Hasta que una amiga, la que iba en el asiento del acompañante el día del accidente, le sacó un turno a la psicóloga: “Vos tenés que decidir qué vas a hacer con tu vida”, sentenció. Una prima abogada deslizó la palabra jubilación: para Tati fue una tragedia. “Casi me muero. No quería saber nada. La palabra jubilación me parecía tremenda. Hasta que entendí que los caminos no son siempre los que uno prevé: me jubilé y me anoté en el Instituto 12 para estudiar Locución, algo que toda la vida me había encantado y que nunca había tenido tiempo de hacer”, resume.

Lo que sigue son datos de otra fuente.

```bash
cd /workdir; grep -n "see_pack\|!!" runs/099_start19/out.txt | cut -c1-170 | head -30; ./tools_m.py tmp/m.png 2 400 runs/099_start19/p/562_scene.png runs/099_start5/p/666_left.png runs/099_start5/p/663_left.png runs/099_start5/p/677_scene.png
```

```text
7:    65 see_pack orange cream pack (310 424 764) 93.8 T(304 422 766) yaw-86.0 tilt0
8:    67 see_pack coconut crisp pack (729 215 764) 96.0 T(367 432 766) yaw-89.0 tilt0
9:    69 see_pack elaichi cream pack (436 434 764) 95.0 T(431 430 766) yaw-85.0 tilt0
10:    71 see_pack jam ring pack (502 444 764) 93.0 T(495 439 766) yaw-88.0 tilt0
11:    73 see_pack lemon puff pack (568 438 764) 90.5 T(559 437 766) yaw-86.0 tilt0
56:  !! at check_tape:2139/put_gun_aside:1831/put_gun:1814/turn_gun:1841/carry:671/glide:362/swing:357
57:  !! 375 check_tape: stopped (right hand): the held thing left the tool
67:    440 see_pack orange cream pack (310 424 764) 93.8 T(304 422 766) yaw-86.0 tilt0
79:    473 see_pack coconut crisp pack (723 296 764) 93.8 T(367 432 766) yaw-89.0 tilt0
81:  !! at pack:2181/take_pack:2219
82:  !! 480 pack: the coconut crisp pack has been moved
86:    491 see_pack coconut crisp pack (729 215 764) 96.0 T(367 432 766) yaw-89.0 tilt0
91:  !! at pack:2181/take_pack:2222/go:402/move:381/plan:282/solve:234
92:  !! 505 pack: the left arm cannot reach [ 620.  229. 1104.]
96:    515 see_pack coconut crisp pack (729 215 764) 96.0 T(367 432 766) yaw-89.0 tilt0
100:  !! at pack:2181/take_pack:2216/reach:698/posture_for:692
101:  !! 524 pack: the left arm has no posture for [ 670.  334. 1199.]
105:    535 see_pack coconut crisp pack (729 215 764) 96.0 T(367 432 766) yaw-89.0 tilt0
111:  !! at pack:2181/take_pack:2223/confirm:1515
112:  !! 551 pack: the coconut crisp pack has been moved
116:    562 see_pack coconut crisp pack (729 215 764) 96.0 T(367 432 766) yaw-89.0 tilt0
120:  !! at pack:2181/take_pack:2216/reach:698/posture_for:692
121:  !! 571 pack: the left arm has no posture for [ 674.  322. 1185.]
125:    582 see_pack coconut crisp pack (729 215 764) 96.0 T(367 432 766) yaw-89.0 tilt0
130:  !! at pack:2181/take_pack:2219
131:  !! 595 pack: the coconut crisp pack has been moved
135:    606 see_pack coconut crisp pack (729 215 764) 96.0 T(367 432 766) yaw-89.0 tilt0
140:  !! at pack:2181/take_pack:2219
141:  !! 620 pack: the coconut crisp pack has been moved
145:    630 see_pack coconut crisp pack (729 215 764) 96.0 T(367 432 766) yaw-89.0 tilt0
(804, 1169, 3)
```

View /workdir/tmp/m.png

Empezó a cursar todos los días, se encontró con el apoyo de compañeros y profesores que cargaban la silla al hombro para subir las escaleras. Después de tres años intensos, se recibió. Hizo algunas locuciones ceremoniales en el Senado y anhela que alguna vez su voz suene en la radio.
“Una de las cosas que la vida me enseñó es que es bueno pedir ayuda. Yo no estaba acostumbrada a eso. Me di cuenta de que siempre hay alguien dispuesto a ayudar, y descubrir eso fue hermoso”, cuenta.
Entrena, va al gimnasio todos los días, no repara en obstáculos, sueña con Toronto. “Somos cuatro de mi categoría las que vamos: yo quiero quedar entre esas cuatro, y entre las doce del equipo”, insiste, como un mantra. La mamá se enoja: a veces vuelve a las doce de la noche, después de entrenar todo el día.
“Yo a veces estoy tan preocupada”, dice la señora, en una pausa de la lectura del diario. Tati se ríe.